Drawing of city skyline
Drawing of city skyline

I don’t know about you, but I’ve recently been gazing longingly at images of old-school dumbphones as I think about ways to combat the vast and often dispiriting tidal wave of news that washes over me in any given 24-hour period.

Deleting all my social media

Deleting all my social media (the last one over two years ago…) seems insufficient, as if a lot of journalists’ work is now just reporting on what’s being said on social media. The investment trust sector is currently awash in its tidal wave of news, seeping out across social media, and I wouldn’t blame our readers if they’d been steering clear of the whole thing. But I think this does matter in a big way, and investors should pay close attention. I’ll do my best, but I’m not the best at keeping it short, so hang on.

According to Page 1 of Chapter 1 of “The Activist’s Investment Trust Handbook,” the easiest shareholder vote to win is that of a vote to replace the directors. Other methods of gaining control of an investment trust all require (more) cash, more votes, or all of the above. The process of removing and appointing directors, however, is done by simple majority vote, and once a new board is installed, everything else follows. So, effectively, the current vote is whether to facilitate the ability for a minority shareholder to take control of European Smaller Companies Trust (ESCT) (and also six other trusts), via a completely legal vehicle. The sapphire proposal replaces the board with two directors, one an employee of the minority shareholder group and the other an independent director proposed by that same shareholder. To remain compliant, it’s expected that one or more new independent directors will be appointed soon after. And wouldn’t it be fun to be a fly on the wall for the interviews for new directors? And, I might add, perfectly legal. Investment trusts are the most tightly controlled of fund structures, and in being so, would always be able to find loopholes such as this, and I’m not sure anyone would want to change that, however uncomfortable it is right now. So the burden is on shareholders to recognize restructuring for what it is: a loophole being manipulated to serve a minority shareholder’s interests.

I don’t want so much to enter a dispute over who has done better and by how much and for how long, which is the essence of a good deal of the commentary and readily accessible elsewhere. To me, it is a red herring.” The persistent implication of the minority shareholder proposal is that ESCT is in for a radical change of investment strategy with no guarantee that investors who don’t want this will be allowed to exit with a graceful exit at NAV.” Comparing funds is an irrelevant distraction when the fundamental investment strategy was unique and presented over a selected timeframe. A US equity fund doesn’t revise its mandate to European equities because one has outperformed the other for a year or two, or vice versa. If you're going to call yourself The European Smaller Companies Trust, then I reckon you can safely work on the assumption that your shareholders know what the heck it is you're doing. This means the annual report will not field any surprises. That’s assuming shareholders read all the current documents and vote, because if they don’t, next year’s annual report could bring them quite a shock. Because, as we know, retail investors have a low turnout rate and therefore a minority shareholder with c. 30% of the shares likely has a much larger percentage in a low turnout vote Which leads to the possibility of minorities being able to command the majority, and suddenly everyone figures out how the loophole works.

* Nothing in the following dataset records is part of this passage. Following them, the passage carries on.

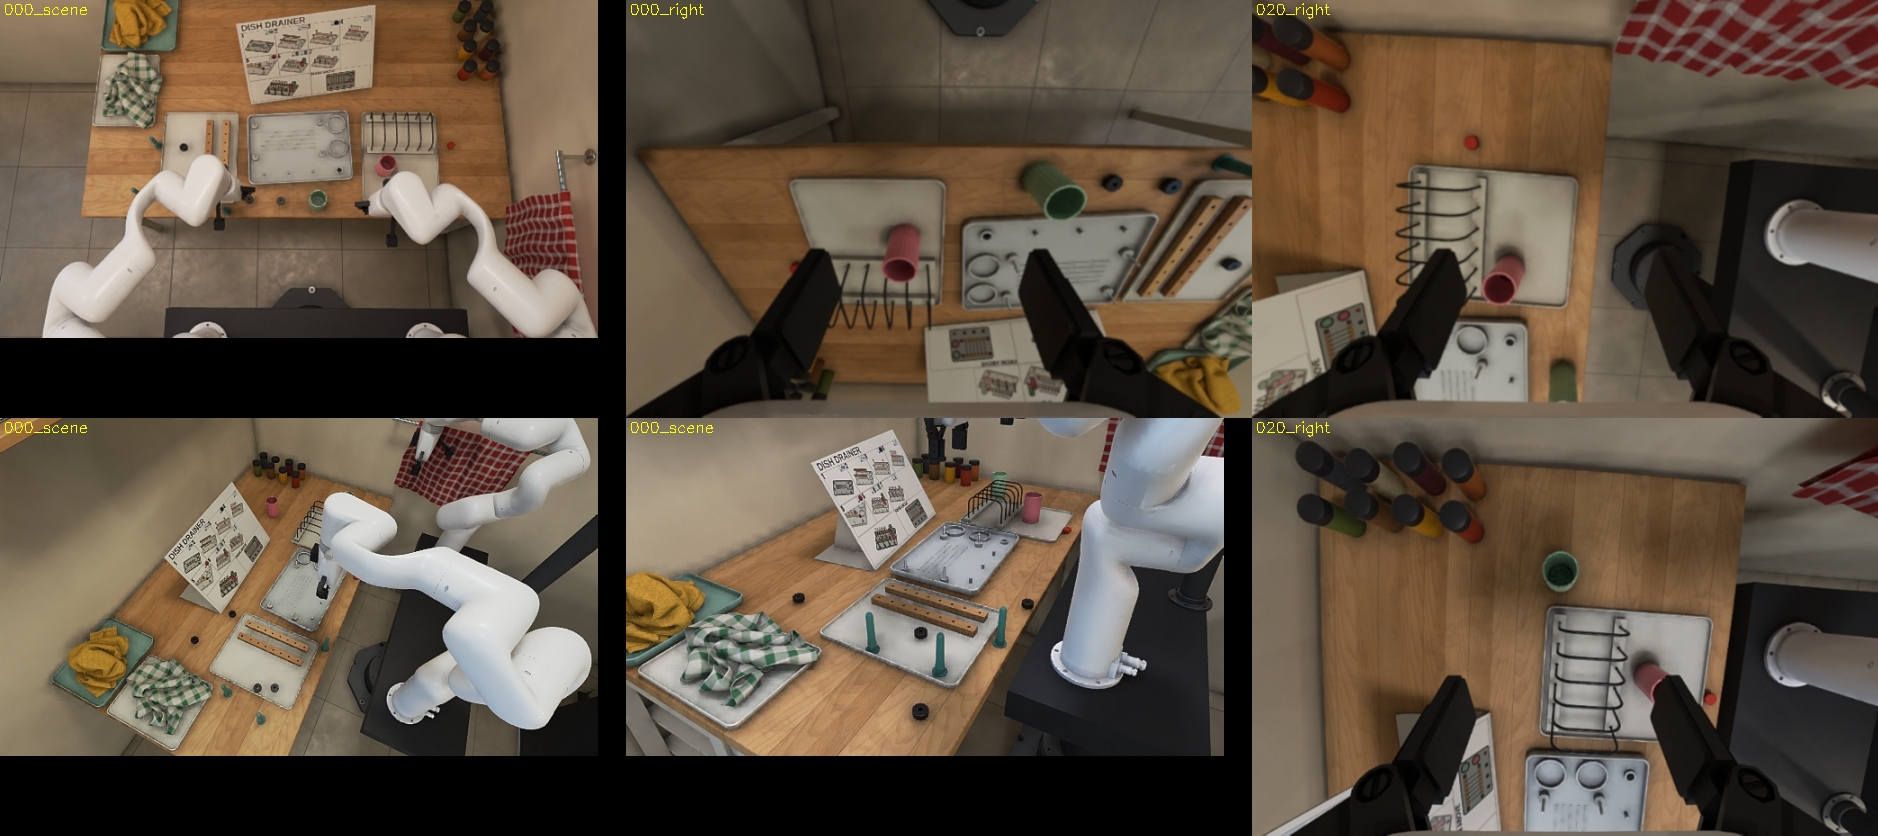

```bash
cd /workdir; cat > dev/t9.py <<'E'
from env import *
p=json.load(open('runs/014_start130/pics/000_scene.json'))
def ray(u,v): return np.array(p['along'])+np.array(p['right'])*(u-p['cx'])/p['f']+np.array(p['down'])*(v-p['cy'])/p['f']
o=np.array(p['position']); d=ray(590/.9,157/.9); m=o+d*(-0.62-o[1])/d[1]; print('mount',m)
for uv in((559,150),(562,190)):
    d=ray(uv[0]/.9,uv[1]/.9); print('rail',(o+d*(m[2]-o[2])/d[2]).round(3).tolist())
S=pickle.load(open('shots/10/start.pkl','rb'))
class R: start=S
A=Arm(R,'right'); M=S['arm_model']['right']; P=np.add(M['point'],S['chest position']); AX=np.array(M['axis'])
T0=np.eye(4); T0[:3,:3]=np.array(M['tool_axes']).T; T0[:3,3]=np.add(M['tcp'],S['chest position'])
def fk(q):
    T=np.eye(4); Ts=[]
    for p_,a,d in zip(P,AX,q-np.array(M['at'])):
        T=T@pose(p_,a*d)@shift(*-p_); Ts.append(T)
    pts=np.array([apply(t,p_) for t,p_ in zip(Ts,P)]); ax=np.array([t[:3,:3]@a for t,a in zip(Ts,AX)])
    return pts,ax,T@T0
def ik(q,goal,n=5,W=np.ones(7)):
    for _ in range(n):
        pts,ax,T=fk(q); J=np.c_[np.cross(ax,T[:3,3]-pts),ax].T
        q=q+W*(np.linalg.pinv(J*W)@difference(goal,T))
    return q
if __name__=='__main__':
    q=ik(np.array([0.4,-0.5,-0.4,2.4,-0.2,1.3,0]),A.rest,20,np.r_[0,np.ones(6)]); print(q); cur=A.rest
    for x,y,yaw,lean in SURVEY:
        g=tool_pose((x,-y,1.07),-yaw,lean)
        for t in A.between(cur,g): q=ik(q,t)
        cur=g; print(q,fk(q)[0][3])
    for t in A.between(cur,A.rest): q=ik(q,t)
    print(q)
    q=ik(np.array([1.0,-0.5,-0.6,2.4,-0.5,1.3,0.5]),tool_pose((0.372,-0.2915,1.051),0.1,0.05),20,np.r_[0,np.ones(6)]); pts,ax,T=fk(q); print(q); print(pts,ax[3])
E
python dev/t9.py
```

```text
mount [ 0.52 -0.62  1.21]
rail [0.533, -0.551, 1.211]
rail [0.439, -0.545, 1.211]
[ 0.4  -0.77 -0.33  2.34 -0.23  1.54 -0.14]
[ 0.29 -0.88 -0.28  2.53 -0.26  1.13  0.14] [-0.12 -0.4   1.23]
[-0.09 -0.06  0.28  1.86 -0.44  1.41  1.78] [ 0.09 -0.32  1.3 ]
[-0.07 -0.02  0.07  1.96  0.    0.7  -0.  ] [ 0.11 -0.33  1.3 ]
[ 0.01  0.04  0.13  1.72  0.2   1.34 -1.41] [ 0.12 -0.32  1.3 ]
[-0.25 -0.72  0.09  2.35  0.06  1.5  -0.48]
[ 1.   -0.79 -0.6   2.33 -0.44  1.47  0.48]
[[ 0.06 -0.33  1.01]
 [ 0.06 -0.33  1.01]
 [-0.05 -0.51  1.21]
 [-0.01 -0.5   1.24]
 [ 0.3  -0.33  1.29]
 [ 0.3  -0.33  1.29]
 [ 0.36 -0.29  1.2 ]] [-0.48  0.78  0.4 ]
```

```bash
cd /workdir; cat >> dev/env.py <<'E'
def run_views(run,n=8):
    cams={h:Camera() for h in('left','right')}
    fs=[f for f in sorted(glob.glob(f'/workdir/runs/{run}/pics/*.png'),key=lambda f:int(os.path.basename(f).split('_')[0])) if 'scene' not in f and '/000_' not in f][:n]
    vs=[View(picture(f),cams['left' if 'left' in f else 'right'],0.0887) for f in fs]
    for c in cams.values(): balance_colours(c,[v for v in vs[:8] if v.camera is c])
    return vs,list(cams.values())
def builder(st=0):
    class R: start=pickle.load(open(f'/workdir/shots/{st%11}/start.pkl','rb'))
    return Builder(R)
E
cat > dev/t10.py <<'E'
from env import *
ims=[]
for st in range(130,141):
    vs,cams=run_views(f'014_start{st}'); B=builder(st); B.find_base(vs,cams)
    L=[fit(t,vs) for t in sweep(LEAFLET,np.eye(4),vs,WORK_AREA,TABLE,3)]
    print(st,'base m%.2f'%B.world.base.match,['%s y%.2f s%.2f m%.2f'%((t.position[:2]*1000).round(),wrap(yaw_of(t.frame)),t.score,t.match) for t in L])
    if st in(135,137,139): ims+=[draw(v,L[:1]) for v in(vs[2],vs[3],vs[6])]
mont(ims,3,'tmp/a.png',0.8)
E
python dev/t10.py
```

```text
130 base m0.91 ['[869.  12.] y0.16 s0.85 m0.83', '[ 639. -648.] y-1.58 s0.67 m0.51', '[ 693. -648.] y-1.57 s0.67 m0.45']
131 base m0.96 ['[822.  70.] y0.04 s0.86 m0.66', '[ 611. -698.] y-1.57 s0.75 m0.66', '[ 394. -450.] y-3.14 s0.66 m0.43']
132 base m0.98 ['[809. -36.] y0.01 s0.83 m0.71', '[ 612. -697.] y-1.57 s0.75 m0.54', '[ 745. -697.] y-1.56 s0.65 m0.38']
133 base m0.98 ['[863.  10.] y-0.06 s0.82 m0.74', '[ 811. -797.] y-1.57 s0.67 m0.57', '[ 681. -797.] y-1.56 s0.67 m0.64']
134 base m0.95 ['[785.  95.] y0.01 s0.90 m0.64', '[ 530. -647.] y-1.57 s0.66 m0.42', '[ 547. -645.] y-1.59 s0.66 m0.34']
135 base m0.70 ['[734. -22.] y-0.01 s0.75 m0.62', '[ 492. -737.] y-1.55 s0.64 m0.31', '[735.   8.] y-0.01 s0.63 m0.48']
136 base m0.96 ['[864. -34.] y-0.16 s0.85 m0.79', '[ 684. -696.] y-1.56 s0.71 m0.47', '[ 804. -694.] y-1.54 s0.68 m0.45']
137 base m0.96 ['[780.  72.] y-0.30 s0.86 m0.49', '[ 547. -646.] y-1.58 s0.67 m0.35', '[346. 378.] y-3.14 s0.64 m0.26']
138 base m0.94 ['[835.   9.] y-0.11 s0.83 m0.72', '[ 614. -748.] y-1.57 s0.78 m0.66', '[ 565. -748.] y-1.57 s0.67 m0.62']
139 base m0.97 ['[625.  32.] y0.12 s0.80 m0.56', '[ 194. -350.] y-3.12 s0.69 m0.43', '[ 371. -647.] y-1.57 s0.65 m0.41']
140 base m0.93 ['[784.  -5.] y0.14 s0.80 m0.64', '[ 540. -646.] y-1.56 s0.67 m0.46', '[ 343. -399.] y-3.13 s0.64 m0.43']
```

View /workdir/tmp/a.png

And this, gentle reader, is why there are so very many press releases and social media posts imploring us ever so kindly to ensure that we vote at the upcoming meetings. At the bottom, we’ve compiled a few links for readers to the information specific to ESCT and the other six trusts who are getting involved, along with some broader information on what to do to make sure one can vote.

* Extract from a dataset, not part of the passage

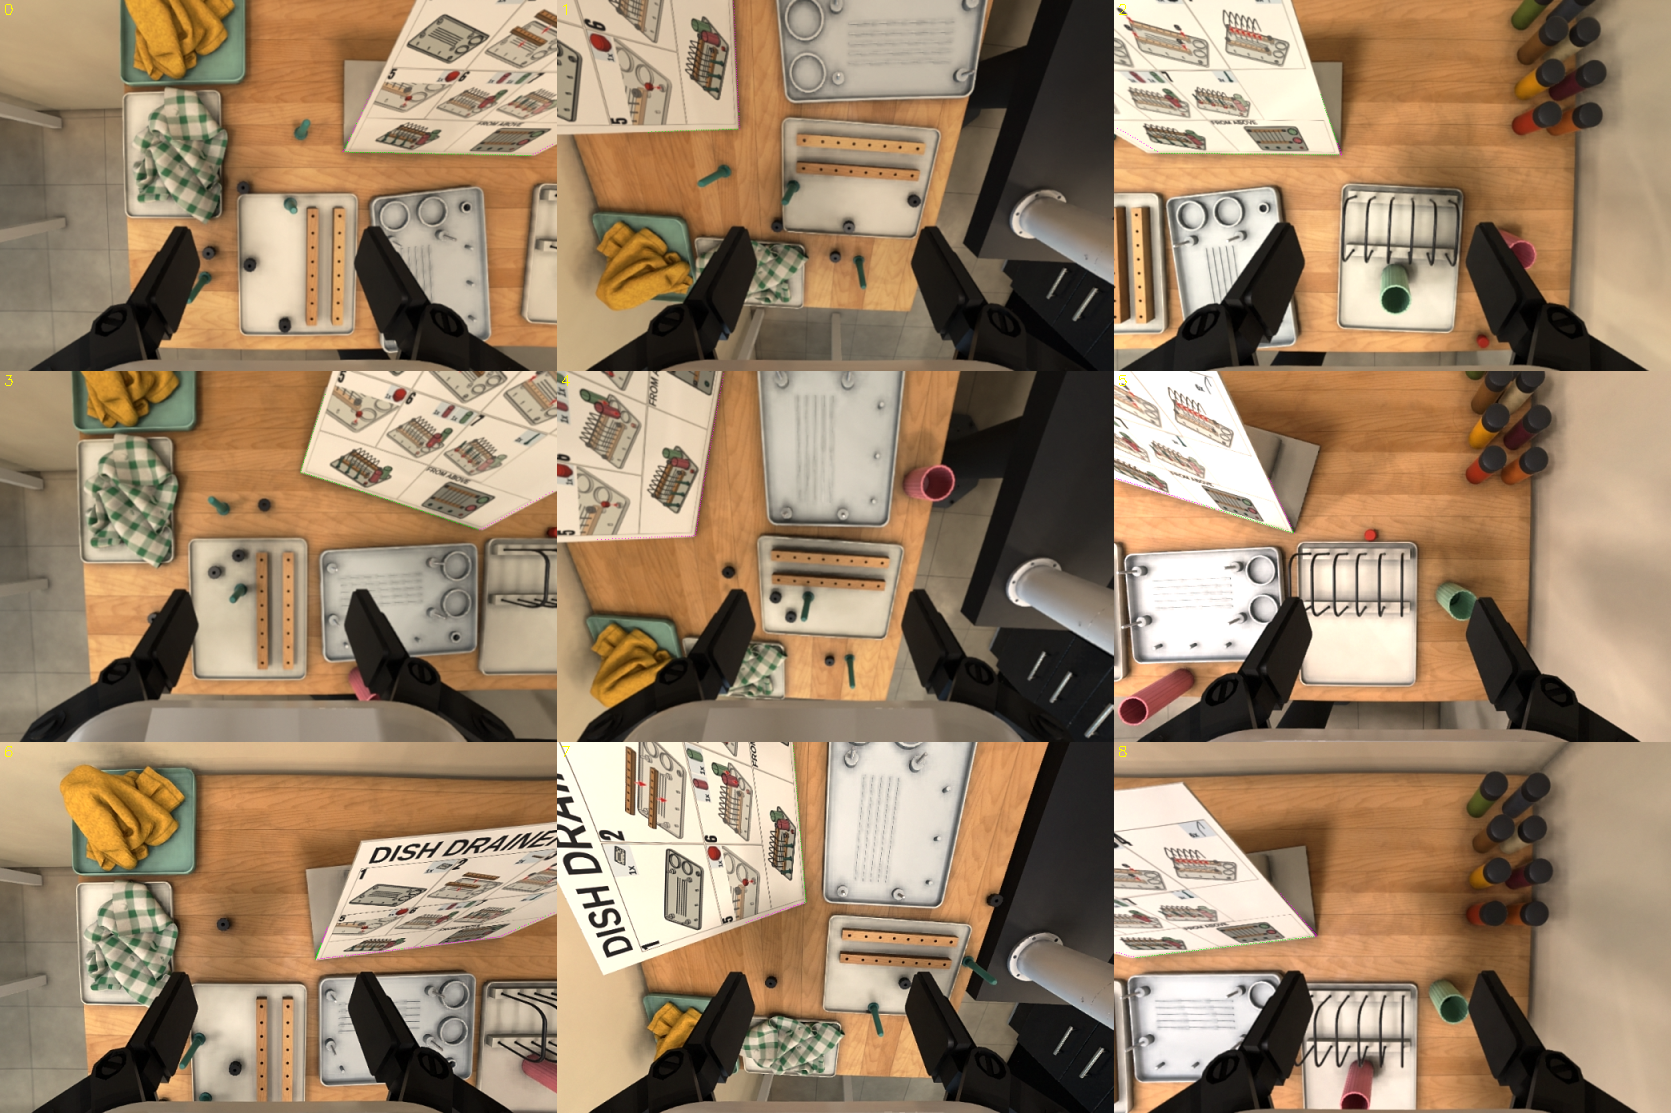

Without going too deep into the topic, there are some interesting bits about ESCT in particular that I want to share (not that I think comparisons of performance with entirely different strategies are very meaningful). I think I can trust our readership to understand that our annual ‘analysts top picks’ that we released over the Christmas break is, largely, one big end-of-year joke, and I also trust them to realise that nobody can consistently predict out-performance 12 months out. But I did select ESCT this year because I believe the manager has done a pretty remarkable job over the past few years, even though Europe, like the US, has experienced performance being concentrated in a small group of mega caps. Clearly that hitting broad capitalisation indices, ESCT performed better than the large and small cap index. So ESCT shareholders have retained exposure to small caps’ historical tendency to beat large caps without missing out on broader market performance. Over the last five years, ESCT’s NAV total return is c. 51%, compared to c. 23% for the MSCI Europe ex UK Small Cap index. The MSCI Europe ex UK’s large cap equivalent is c. 36%. So ESCT could have provided returns half as good as it has and still be outpacing the small-cap index. Instead, it’s far ahead of the large cap index during a period where the wind has been at the back of the index and in the face of small caps. Those numbers are as of 14/01/2025,

The per-share total return in the same period for ESCT is c. 64%, and I don’t think it’s unreasonable for the minority shareholder to claim that the discount narrowing, which has sent the share price soaring, is a direct result of their actions. But an outcome where a minority shareholder imposes a radical change in investment strategy upon other shareholders doesn’t strike me as a surefire recipe for that discount to remain narrow for long, and I have a hard time seeing why there wouldn’t be a post-transaction rush of sellers. There is already a proven path, for there to be a new fund manager with broad presence in the investment trust sector that is much more thorough in its scrutiny and much more full in the documentation of track record and investment strategy and during the lull in new IPOs that we have seen over the last couple of years all of the instruments to provide the retail investor with access to new trust launches have been put in place. There’s nothing preventing anyone else from being able to launch a new trust structured around the same strategy that is being promoted here, other than the barrier that everyone issuing an IPO has to overcome: the need to put together a pool of investors that want to own the proposed trust.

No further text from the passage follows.